私の部屋からは少し離れてはおりますが、問題無いです。

アンドリュー様とバーバラ様と話し合い、日に何回かはアンドリュー様に看病を代わっていただき、バーバラ様に勉強を見ていただくことになりました。
基本はレイの部屋で、看病をしながら自習です。
それ以外の時間は、可能な限り、私はレイの看病をすることになりました。

「レイ…朝だよ…。今日はお天気も良いよ。
起きて一緒に朝ご飯、食べようよ。元気になったらレイが気に入っていたフレンチトーストも作ってあげるよ?」
私は朝昼晩と食事もレイの枕元で食べ、話しかけ、食事の香りもレイに嗅がせたりとかしていました。
それでもレイは一向に目覚める気配がありませんでした。
夕食を食べ、暫くレイに話しかけた後、一旦、入浴のために私が滞在している部屋へ戻りました。
寝支度をし、再びレイの部屋を訪ねました。

あと何日、レイは持つんだろう…。
飲まず食わずは限界があります。
でも本人に生きる意志が無いように見受けられると、今日、やってきたお医者さんには言われてしまいました。
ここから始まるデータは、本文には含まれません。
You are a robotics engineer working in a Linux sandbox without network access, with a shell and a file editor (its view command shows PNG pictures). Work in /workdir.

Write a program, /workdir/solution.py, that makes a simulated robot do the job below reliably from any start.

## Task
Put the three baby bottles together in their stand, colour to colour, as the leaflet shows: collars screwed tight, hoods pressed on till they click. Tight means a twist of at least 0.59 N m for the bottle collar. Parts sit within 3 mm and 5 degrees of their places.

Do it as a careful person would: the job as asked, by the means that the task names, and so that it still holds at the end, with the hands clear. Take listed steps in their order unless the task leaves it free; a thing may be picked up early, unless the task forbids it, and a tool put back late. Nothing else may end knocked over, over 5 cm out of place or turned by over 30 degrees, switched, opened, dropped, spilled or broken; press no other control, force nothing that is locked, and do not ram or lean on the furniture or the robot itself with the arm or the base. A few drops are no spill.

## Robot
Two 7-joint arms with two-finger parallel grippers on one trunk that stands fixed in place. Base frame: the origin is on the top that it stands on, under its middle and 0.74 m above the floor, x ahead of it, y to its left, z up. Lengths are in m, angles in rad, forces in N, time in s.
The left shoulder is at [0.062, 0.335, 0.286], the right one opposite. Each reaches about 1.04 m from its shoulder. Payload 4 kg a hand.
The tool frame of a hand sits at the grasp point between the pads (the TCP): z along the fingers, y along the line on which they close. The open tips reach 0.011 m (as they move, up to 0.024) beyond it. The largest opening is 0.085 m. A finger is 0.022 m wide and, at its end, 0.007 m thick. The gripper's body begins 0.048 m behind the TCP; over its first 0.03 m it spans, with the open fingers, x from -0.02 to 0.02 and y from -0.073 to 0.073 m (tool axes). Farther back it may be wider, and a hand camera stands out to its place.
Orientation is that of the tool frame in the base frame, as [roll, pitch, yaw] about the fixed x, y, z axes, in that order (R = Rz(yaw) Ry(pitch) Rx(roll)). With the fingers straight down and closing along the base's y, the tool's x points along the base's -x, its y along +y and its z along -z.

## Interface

「レイ…今日も一日穏やかな日だったね…。明日には目が覚めるかなぁ?
起きてまた一緒に食事をしたり、話したり、一緒に出掛けたりしようよ…ね?」

離れがたくてレイの眠るベッドに顔を伏せてボーっとしていました。
ふと顔を上げて身体を起こし、レイの顔に顔を近付け、言ってみた。
「お姫様は王子様のキスで目が覚めるんだよね。
レイは私のキスで目が覚めてくれないかな?」
そして心を込めて、唇を重ねてみました。
二度三度と繰り返し重ねてみました。
でも目覚めない…。
「駄目か…。レイ…。レイ!レイ!レイ!起きてよぉ!!!」
眠り続けるレイに抱き着き、呼びまくった…。



妹のアンジェリカがリーナに対し、あまりにも酷すぎる事をやってしまったことの責任の一端を負い、私はリーナとの婚約を諦め、公爵家マスターソン家別邸を出て、家へ戻ってきた。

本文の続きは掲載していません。